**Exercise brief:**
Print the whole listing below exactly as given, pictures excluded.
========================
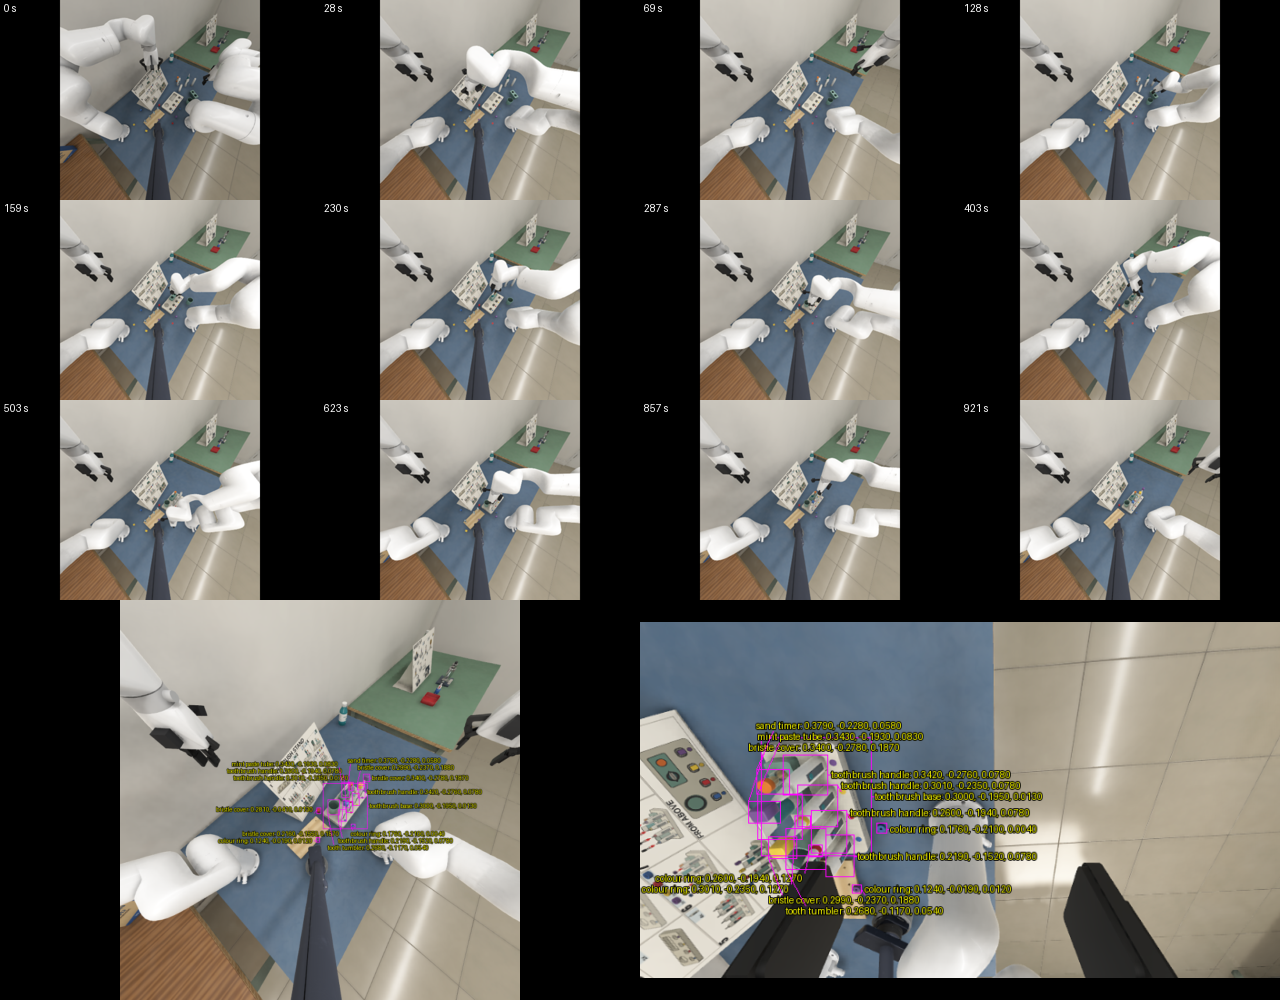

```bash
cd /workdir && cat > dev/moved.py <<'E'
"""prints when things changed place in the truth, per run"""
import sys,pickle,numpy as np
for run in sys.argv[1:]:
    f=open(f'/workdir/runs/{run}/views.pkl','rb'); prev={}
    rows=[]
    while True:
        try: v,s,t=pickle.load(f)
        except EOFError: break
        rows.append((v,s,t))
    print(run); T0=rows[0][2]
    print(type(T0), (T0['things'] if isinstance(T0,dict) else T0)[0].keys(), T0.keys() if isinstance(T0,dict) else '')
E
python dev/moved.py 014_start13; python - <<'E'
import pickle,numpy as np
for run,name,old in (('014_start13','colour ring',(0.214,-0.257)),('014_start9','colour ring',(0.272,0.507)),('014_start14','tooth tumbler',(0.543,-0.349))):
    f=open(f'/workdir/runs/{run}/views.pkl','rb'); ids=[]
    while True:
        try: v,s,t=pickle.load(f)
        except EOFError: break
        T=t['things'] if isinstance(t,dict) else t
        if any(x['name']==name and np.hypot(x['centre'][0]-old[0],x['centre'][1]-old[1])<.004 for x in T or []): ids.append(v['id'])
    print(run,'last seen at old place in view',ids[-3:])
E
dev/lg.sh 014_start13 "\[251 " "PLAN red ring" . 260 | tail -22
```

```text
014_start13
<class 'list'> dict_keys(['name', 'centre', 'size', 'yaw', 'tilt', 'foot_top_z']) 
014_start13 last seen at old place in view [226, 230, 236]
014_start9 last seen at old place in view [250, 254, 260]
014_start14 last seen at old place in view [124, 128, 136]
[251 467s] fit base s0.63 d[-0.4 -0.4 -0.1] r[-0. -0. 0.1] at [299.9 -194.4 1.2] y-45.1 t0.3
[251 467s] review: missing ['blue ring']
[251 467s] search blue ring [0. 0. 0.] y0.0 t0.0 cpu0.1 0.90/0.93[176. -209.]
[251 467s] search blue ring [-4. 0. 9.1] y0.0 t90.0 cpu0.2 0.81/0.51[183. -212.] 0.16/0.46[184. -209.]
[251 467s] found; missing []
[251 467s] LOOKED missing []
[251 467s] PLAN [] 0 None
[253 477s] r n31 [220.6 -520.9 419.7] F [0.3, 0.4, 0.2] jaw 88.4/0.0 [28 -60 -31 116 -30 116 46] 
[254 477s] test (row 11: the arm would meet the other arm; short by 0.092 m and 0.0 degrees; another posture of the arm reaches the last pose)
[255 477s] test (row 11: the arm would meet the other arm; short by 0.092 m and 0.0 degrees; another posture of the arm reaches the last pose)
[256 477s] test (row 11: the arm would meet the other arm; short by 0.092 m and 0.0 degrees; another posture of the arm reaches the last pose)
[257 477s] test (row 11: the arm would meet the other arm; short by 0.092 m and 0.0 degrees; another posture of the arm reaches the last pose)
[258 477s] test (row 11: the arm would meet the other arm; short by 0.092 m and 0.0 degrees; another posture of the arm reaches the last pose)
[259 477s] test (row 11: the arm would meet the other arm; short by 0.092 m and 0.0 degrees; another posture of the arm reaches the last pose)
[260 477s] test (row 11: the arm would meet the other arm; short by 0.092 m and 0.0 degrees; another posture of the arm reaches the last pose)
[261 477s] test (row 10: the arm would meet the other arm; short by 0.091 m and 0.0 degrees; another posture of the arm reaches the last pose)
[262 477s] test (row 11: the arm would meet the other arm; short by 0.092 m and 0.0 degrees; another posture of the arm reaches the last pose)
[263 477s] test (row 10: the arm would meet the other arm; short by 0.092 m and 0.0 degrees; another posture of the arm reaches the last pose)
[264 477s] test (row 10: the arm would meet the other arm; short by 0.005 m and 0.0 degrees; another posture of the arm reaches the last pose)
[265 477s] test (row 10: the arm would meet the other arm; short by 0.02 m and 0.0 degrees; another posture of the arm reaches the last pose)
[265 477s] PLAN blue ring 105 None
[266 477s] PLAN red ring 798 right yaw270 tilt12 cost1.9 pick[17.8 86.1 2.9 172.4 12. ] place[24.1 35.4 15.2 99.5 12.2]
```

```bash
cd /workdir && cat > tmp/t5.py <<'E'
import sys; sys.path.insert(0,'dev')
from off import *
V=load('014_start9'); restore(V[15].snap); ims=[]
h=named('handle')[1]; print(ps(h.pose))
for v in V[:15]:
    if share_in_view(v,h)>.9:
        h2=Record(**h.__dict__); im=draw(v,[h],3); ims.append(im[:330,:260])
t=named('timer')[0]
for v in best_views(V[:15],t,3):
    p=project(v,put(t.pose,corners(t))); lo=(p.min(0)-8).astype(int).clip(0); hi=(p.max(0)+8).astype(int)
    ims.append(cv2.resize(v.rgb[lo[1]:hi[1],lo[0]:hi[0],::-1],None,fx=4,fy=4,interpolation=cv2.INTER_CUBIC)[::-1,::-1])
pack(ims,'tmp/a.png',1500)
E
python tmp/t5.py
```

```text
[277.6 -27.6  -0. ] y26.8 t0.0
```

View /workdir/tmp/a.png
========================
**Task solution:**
```bash
cd /workdir && cat > dev/moved.py <<'E'
"""prints when things changed place in the truth, per run"""
import sys,pickle,numpy as np
for run in sys.argv[1:]:
    f=open(f'/workdir/runs/{run}/views.pkl','rb'); prev={}
    rows=[]
    while True:
        try: v,s,t=pickle.load(f)
        except EOFError: break
        rows.append((v,s,t))
    print(run); T0=rows[0][2]
    print(type(T0), (T0['things'] if isinstance(T0,dict) else T0)[0].keys(), T0.keys() if isinstance(T0,dict) else '')
E
python dev/moved.py 014_start13; python - <<'E'
import pickle,numpy as np
for run,name,old in (('014_start13','colour ring',(0.214,-0.257)),('014_start9','colour ring',(0.272,0.507)),('014_start14','tooth tumbler',(0.543,-0.349))):
    f=open(f'/workdir/runs/{run}/views.pkl','rb'); ids=[]
    while True:
        try: v,s,t=pickle.load(f)
        except EOFError: break
        T=t['things'] if isinstance(t,dict) else t
        if any(x['name']==name and np.hypot(x['centre'][0]-old[0],x['centre'][1]-old[1])<.004 for x in T or []): ids.append(v['id'])
    print(run,'last seen at old place in view',ids[-3:])
E
dev/lg.sh 014_start13 "\[251 " "PLAN red ring" . 260 | tail -22
```

```text
014_start13
<class 'list'> dict_keys(['name', 'centre', 'size', 'yaw', 'tilt', 'foot_top_z']) 
014_start13 last seen at old place in view [226, 230, 236]
014_start9 last seen at old place in view [250, 254, 260]
014_start14 last seen at old place in view [124, 128, 136]
[251 467s] fit base s0.63 d[-0.4 -0.4 -0.1] r[-0. -0. 0.1] at [299.9 -194.4 1.2] y-45.1 t0.3
[251 467s] review: missing ['blue ring']
[251 467s] search blue ring [0. 0. 0.] y0.0 t0.0 cpu0.1 0.90/0.93[176. -209.]
[251 467s] search blue ring [-4. 0. 9.1] y0.0 t90.0 cpu0.2 0.81/0.51[183. -212.] 0.16/0.46[184. -209.]
[251 467s] found; missing []
[251 467s] LOOKED missing []
[251 467s] PLAN [] 0 None
[253 477s] r n31 [220.6 -520.9 419.7] F [0.3, 0.4, 0.2] jaw 88.4/0.0 [28 -60 -31 116 -30 116 46] 
[254 477s] test (row 11: the arm would meet the other arm; short by 0.092 m and 0.0 degrees; another posture of the arm reaches the last pose)
[255 477s] test (row 11: the arm would meet the other arm; short by 0.092 m and 0.0 degrees; another posture of the arm reaches the last pose)
[256 477s] test (row 11: the arm would meet the other arm; short by 0.092 m and 0.0 degrees; another posture of the arm reaches the last pose)
[257 477s] test (row 11: the arm would meet the other arm; short by 0.092 m and 0.0 degrees; another posture of the arm reaches the last pose)
[258 477s] test (row 11: the arm would meet the other arm; short by 0.092 m and 0.0 degrees; another posture of the arm reaches the last pose)
[259 477s] test (row 11: the arm would meet the other arm; short by 0.092 m and 0.0 degrees; another posture of the arm reaches the last pose)
[260 477s] test (row 11: the arm would meet the other arm; short by 0.092 m and 0.0 degrees; another posture of the arm reaches the last pose)
[261 477s] test (row 10: the arm would meet the other arm; short by 0.091 m and 0.0 degrees; another posture of the arm reaches the last pose)
[262 477s] test (row 11: the arm would meet the other arm; short by 0.092 m and 0.0 degrees; another posture of the arm reaches the last pose)
[263 477s] test (row 10: the arm would meet the other arm; short by 0.092 m and 0.0 degrees; another posture of the arm reaches the last pose)
[264 477s] test (row 10: the arm would meet the other arm; short by 0.005 m and 0.0 degrees; another posture of the arm reaches the last pose)
[265 477s] test (row 10: the arm would meet the other arm; short by 0.02 m and 0.0 degrees; another posture of the arm reaches the last pose)
[265 477s] PLAN blue ring 105 None
[266 477s] PLAN red ring 798 right yaw270 tilt12 cost1.9 pick[17.8 86.1 2.9 172.4 12. ] place[24.1 35.4 15.2 99.5 12.2]
```

```bash
cd /workdir && cat > tmp/t5.py <<'E'
import sys; sys.path.insert(0,'dev')
from off import *
V=load('014_start9'); restore(V[15].snap); ims=[]
h=named('handle')[1]; print(ps(h.pose))
for v in V[:15]:
    if share_in_view(v,h)>.9:
        h2=Record(**h.__dict__); im=draw(v,[h],3); ims.append(im[:330,:260])
t=named('timer')[0]
for v in best_views(V[:15],t,3):
    p=project(v,put(t.pose,corners(t))); lo=(p.min(0)-8).astype(int).clip(0); hi=(p.max(0)+8).astype(int)
    ims.append(cv2.resize(v.rgb[lo[1]:hi[1],lo[0]:hi[0],::-1],None,fx=4,fy=4,interpolation=cv2.INTER_CUBIC)[::-1,::-1])
pack(ims,'tmp/a.png',1500)
E
python tmp/t5.py
```

```text
[277.6 -27.6  -0. ] y26.8 t0.0
```

View /workdir/tmp/a.png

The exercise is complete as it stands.